Claque de aluguel

Claque de aluguel

postado em 04/05/2014 00:00
A claque contratada para aplaudir deputados que defendiam mudanças na lei dos caminhoneiros contribuiu para agravar a deterioração da imagem do Congresso. Na sessão de terça-feira que aprovou as alterações, grupo que acompanhava a votação manifestava-se nas galerias. A demonstração de entusiasmo dava a impressão de ser composto por interessados diretos no assunto. Mais uma vez, a aparência maquiou a verdade.
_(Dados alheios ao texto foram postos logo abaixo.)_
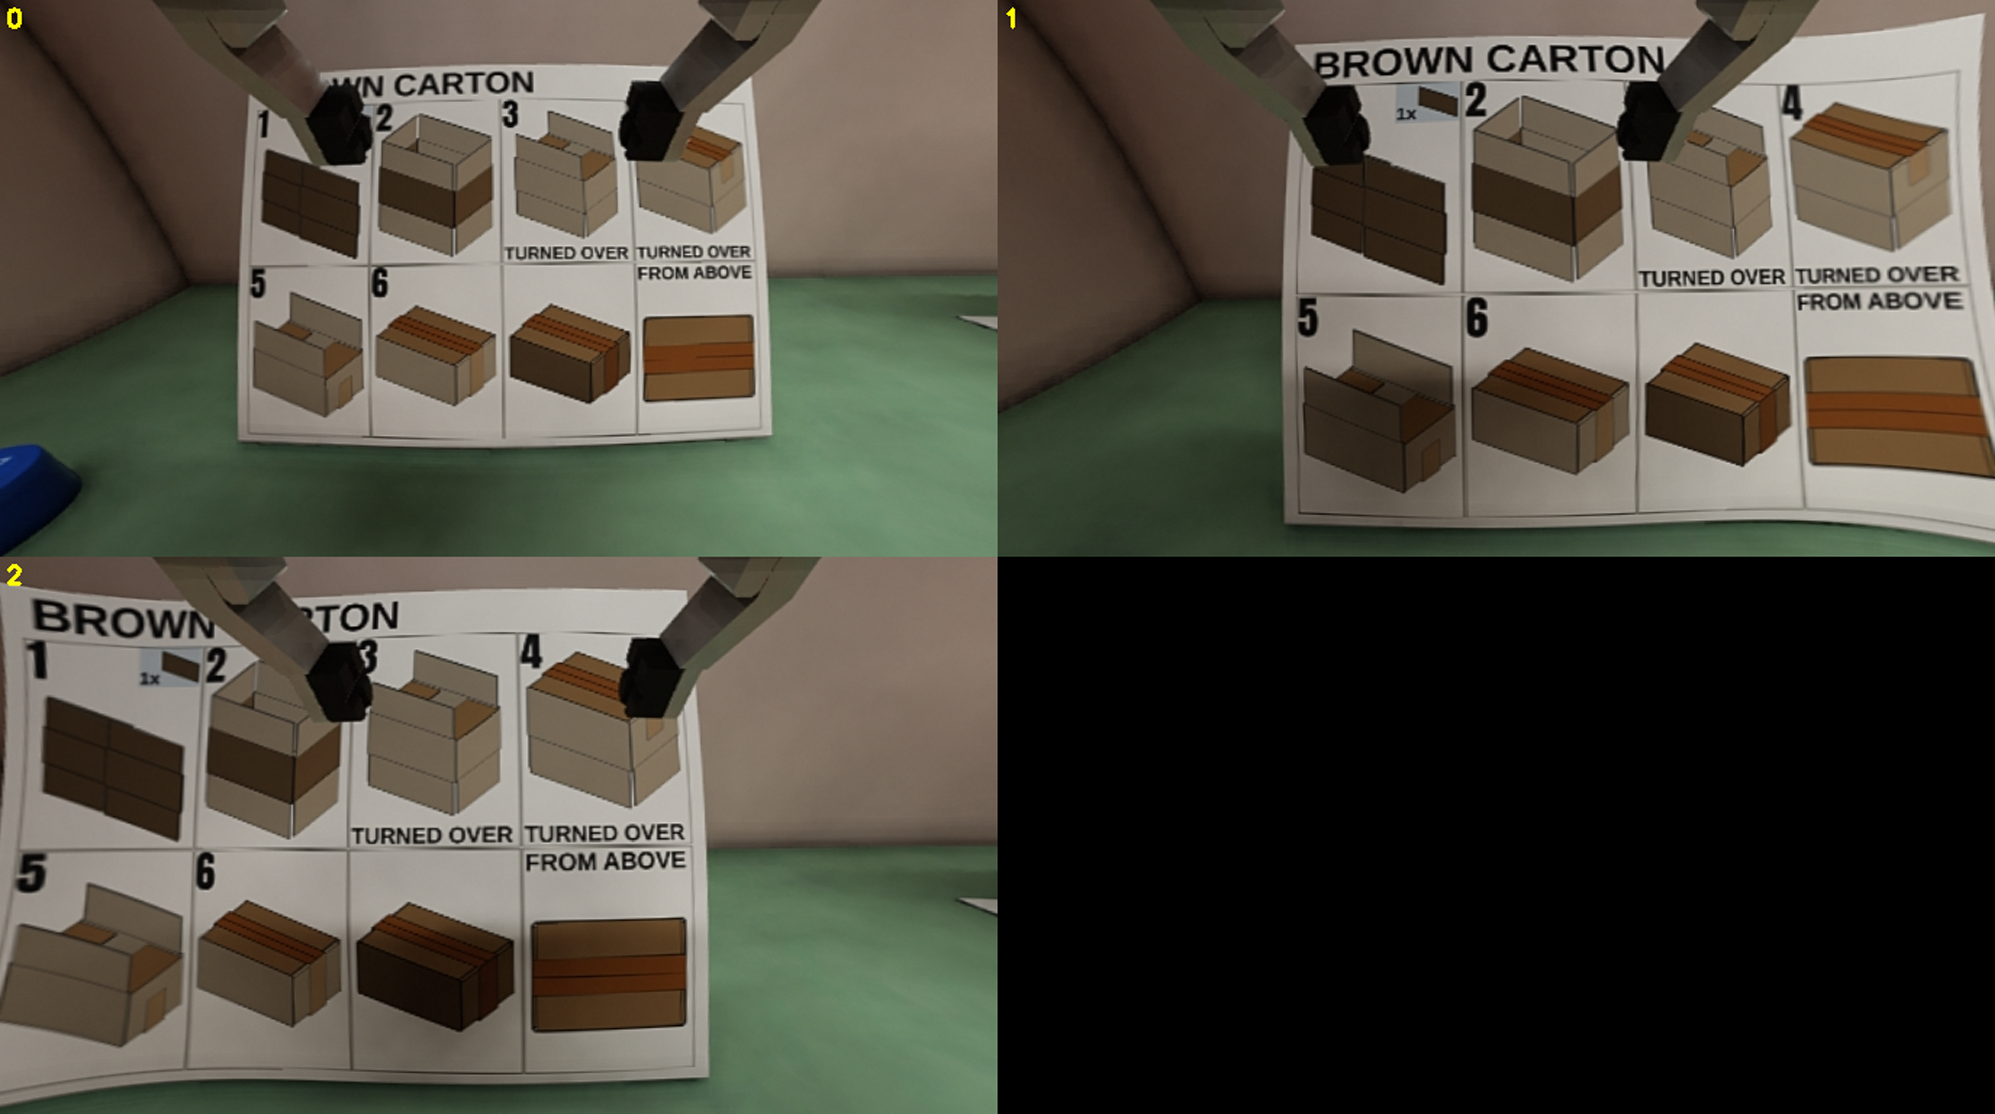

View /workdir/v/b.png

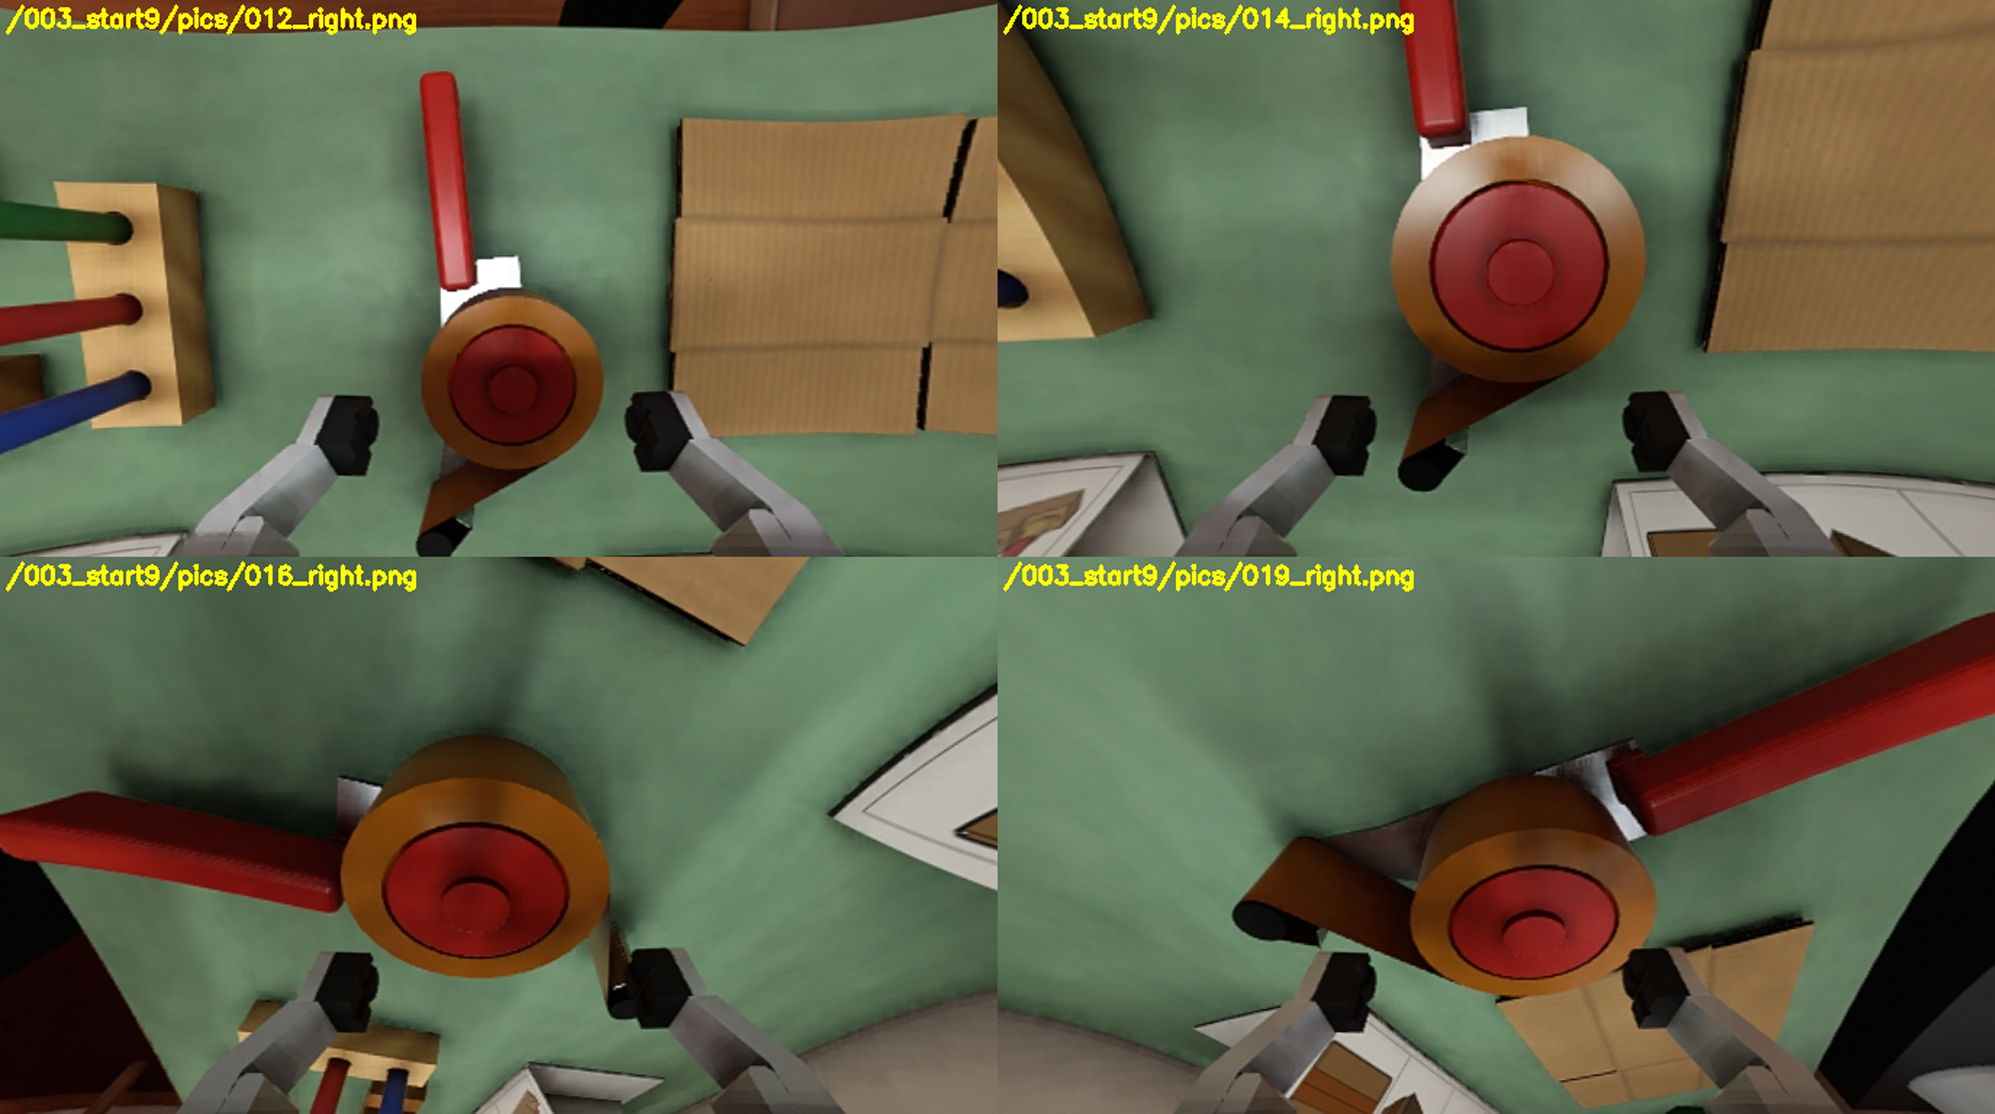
Terminados os trabalhos, homens e mulheres formaram fila em frente ao gabinete de Nelson Marquezelli (PTB-SP), no 9; andar do Anexo IV da Câmara. Lá, funcionários os orientaram a subir ao piso seguinte para acertar as contas. Com notas de R$ 20 e R$ 50, pessoas com crachá da Casa efetuaram o pagamento. Marquezelli, muito aplaudido em plenário, afirmou ignorar o fato. Posteriormente, acusou o sindicato dos caminhoneiros de contratar os apoios. Por fim, assumiu a responsabilidade.

Protagonizou mais um episódio que puxa o parlamento para baixo diante da opinião pública. O conceito dos políticos no Brasil é constrangedor e preocupante. Dia após dia, Executivo e Legislativo perdem credibilidade. Vocábulos como senador, deputado, presidente, governador viraram palavrões ; sinônimo de privilégio, falcatrua, corrupção, busca por vantagens pessoais em detrimento do bem comum.

Também são associados a mentira, falsidade, conivência com malfeitos. Quando perguntam ao filho o que quer ser quando crescer, pais aceitam qualquer resposta, exceto ocupante de cargo eletivo. O Congresso, sobretudo, oferece munição para a decadência da ideia que se faz da instituição. Talvez por contar com 594 membros, atos comprometedores de um recaem sobre os demais.

Não há dia em que a pauta de jornais, telejornais, sites e blogues deixe de apresentar fatos negativos que envolvem deputados ou senadores. É o caso de falta a sessões, apresentação de projetos polêmicos, aprovação de leis sem os necessários debates, associação com pessoas em dívida com a Justiça, venda de votos, manipulação de verbas de gabinete.

Por seu lado, projetos de interesse coletivo mofam em gavetas legislatura após legislatura. Entre eles, as tão necessárias reformas: a tributária, capaz de dar alguma racionalidade ao sistema de arrecadação; a política, apta a melhorar a representação popular; a administrativa, para modernizar o paquidérmico Estado; a previdenciária, para equilibrar o sistema; a trabalhista, para adequá-la às exigências do século 21. Deputados e senadores precisam responder às urgências nacionais com medidas eficazes. Não com claques de aluguel.